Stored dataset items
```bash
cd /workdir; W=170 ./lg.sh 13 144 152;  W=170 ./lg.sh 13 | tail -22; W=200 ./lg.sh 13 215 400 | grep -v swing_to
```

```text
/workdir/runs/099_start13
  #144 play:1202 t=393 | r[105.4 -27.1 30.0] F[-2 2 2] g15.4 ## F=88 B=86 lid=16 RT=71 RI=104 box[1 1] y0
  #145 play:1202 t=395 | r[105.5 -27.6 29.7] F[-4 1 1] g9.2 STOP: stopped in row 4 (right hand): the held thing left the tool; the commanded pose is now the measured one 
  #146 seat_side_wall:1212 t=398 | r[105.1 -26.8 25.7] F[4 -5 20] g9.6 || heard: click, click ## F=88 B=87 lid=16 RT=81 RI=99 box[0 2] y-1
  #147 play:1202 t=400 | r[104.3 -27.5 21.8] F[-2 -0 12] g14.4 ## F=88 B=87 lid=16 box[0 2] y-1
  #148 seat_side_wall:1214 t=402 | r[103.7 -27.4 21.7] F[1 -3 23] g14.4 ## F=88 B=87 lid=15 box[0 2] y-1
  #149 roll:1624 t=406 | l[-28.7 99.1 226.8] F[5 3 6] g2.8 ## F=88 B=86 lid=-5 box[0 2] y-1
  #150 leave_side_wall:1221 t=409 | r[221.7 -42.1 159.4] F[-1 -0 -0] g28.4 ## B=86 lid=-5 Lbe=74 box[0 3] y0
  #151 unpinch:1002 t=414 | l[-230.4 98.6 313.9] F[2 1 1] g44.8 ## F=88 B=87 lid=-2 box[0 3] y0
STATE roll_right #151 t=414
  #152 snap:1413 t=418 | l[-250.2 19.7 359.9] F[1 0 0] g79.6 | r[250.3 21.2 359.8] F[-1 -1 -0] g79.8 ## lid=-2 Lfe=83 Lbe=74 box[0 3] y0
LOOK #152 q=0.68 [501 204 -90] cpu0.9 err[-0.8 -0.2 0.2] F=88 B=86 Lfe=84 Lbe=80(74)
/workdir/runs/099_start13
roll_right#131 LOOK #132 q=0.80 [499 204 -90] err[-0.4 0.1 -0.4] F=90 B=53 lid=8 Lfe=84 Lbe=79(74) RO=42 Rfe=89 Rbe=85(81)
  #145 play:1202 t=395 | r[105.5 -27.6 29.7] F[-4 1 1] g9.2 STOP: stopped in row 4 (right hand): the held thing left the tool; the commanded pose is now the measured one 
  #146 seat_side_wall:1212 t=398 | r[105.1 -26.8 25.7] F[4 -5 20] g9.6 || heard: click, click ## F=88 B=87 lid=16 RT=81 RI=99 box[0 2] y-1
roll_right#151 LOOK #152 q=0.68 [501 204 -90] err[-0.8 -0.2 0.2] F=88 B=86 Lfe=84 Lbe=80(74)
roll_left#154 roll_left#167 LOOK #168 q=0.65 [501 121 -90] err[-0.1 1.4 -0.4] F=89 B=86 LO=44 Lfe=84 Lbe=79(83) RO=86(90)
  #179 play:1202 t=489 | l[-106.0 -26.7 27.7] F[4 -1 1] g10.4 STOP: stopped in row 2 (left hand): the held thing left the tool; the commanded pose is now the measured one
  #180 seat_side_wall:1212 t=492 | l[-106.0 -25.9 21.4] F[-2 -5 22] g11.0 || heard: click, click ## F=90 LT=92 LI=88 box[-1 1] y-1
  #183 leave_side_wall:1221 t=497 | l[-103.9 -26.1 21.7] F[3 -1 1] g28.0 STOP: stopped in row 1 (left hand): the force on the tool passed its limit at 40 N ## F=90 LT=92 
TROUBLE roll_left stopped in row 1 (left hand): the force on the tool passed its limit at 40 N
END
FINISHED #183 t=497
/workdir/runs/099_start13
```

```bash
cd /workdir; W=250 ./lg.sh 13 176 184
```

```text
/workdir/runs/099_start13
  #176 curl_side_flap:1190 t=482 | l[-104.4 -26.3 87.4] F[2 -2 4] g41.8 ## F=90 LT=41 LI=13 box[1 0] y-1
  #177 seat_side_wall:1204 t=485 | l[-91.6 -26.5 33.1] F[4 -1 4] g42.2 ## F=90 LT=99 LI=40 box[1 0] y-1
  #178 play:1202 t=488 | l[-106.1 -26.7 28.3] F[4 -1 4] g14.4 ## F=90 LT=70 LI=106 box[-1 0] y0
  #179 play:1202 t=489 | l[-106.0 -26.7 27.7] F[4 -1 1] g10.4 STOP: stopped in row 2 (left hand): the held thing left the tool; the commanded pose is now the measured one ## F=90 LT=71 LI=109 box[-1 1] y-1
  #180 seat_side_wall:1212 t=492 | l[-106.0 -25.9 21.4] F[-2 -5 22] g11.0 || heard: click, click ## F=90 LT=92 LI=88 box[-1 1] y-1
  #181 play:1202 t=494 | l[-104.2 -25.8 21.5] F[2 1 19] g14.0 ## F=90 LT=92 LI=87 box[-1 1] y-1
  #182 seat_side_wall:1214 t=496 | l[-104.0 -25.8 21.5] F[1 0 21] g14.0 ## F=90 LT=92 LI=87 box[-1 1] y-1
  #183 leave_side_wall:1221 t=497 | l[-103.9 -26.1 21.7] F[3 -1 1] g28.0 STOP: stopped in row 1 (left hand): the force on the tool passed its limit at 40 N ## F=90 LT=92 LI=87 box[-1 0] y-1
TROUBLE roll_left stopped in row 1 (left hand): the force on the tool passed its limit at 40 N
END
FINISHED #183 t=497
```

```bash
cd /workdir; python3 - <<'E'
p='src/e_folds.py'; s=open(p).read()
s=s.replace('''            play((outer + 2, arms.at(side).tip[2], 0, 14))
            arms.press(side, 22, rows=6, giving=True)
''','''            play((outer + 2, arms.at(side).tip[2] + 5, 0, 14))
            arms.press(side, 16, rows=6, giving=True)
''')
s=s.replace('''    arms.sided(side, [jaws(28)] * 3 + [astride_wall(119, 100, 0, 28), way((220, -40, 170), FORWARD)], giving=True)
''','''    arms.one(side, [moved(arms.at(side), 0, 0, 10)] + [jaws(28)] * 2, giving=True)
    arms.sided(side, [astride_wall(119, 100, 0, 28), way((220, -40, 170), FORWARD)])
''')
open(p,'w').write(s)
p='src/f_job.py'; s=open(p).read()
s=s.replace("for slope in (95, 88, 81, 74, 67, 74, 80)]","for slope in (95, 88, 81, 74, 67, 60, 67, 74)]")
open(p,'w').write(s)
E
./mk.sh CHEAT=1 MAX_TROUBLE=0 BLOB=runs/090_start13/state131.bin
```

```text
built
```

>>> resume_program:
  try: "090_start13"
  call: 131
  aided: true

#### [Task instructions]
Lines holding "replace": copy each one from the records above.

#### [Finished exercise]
s=s.replace('''            play((outer + 2, arms.at(side).tip[2], 0, 14))
s=s.replace('''    arms.sided(side, [jaws(28)] * 3 + [astride_wall(119, 100, 0, 28), way((220, -40, 170), FORWARD)], giving=True)
s=s.replace("for slope in (95, 88, 81, 74, 67, 74, 80)]","for slope in (95, 88, 81, 74, 67, 60, 67, 74)]")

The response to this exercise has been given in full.